Melo responde às acusações em liberdade. Ele foi procurado pela reportagem para se manifestar, mas não respondeu às mensagens até a publicação deste texto.

“Vítima é vítima, não existe isso de ser esperta ou não”

Porto afirma que 95% de suas clientes são mulheres, de diferentes perfis. Segundo Valles, no geral as vítimas se assemelham quando o assunto é dinheiro: elas são bem-sucedidas e com estabilidade financeira. “E isso as faz sentir culpadas. São instruídas e dizem ter vergonha até de falar comigo por ter caído num golpe como esse”, afirma a advogada.

“Sempre falo: vergonha do quê? Vítima é vítima, não tem isso de mais ou menos esperta. Nesse caso, elas são induzidas a uma situação, isso é muito agressivo. E tem também as críticas e gozações das outras pessoas. Não há compaixão alguma e há uma ignorância porque não se entende que é uma relação em que houve abuso, manipulação”, diz.

Valles afirma que, mesmo em delegacias da mulher, há dificuldade em registrar boletim de ocorrência. “Já ouvi de escrivão que ‘isso era problema do casal’. Existe muito preconceito.”

Tatiana viveu exatamente isso ao tentar fazer um B.O. “Cheguei a ouvir na delegacia coisas como ‘ele fez isso para chamar sua atenção’. Ou ‘comigo eles não se metem a besta’, entre outras horríveis. Parece querer diminuir o problema, dificultar a queixa e, pior, culpar a vítima. Só consegui registrar porque estava acompanhada de minha advogada. Quem vai sem apoio volta pior e mais desamparada do que foi”, diz.

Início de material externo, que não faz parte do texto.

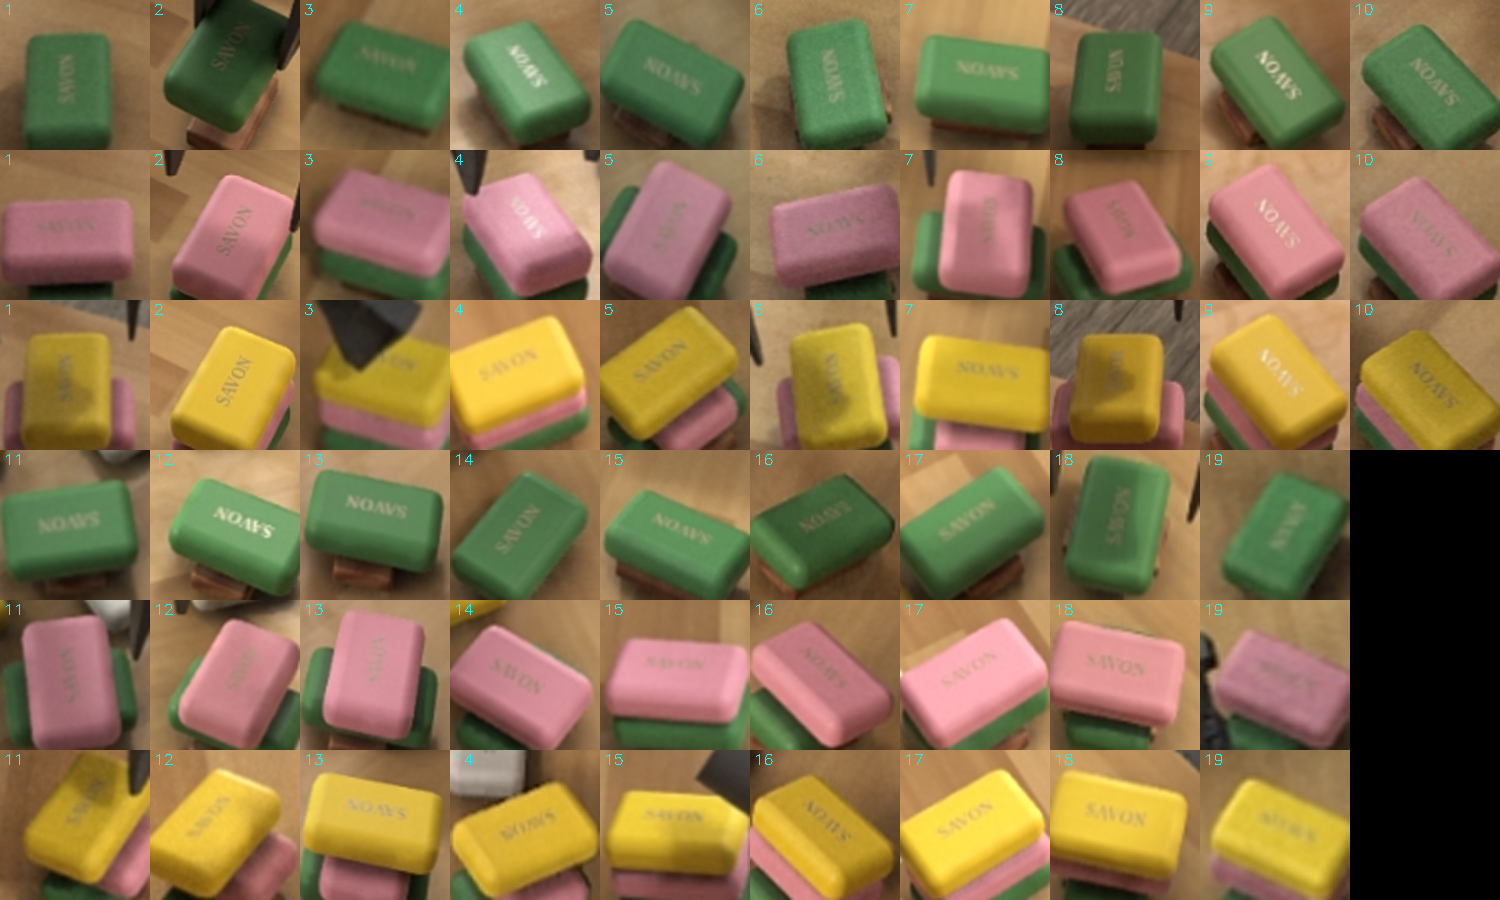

O que as vítimas devem fazer

Ainda que haja resistência por parte de algumas autoridades, os advogados orientam mulheres que possam estar sendo vítimas de estelionato sentimental a irem a uma delegacia registrar um boletim de ocorrência por estelionato, com o máximo de informações em relação ao agressor que possuírem.

“Depois disso, ela deve reunir todos os documentos que possui como prova. Sejam mensagens de Whatsapp, e-mail, boletos de pagamento, comprovantes de transferência, de extrato do cartão de crédito”, diz Porto. Com isso em mãos, a orientação é procurar um advogado ou a Defensoria Pública, para que se abra um processo e a mulher possa ser ressarcida.

O advogado afirma que já ganhou várias causas e que as chances de ressarcimento são grandes. “É comum pedirmos o bloqueio de qualquer tipo de bem desse agressor no começo do processo para garantir o cumprimento da sentença de pagamento no futuro. Muitas clientes conseguiram o dinheiro de volta”, diz.

“Mas há casos de estelionatários que não têm nada em seu nome, alegam que não tem como pagar, e aí, infelizmente, a mulher fica sem seu dinheiro, apenas com a sentença favorável, e o advogado precisa ficar atento se o condenado colocar algo em seu nome. Mas, no mínimo, isso a ajuda psicologicamente, porque a Justiça ficou ao seu lado.”

Câmara tem projeto de para tornar crime estelionato sentimental

Desde 2019, tramita no Congresso um projeto de lei que pede a inclusão do termo estelionato sentimental na lei, com aumento de pena de um a dois terços em relação ao estelionato simples, que determina prisão de um a cinco anos.

Para os especialistas, uma lei nesse sentido pode ajudar mulheres a registrarem suas denúncias, uma vez que o crime estará claramente tipificado, além de aumentar a punição nesses casos.

O PL foi aprovado em março pela Comissão do Idoso da Câmara dos Deputados, por também incluir agravamento de pena quando a vítima tiver mais de 60 anos. Agora, o texto aguarda votação na CCJ (Comissão de Constituição e Justiça). Se aprovado, segue para avaliação no plenário da Câmara e, depois, do Senado.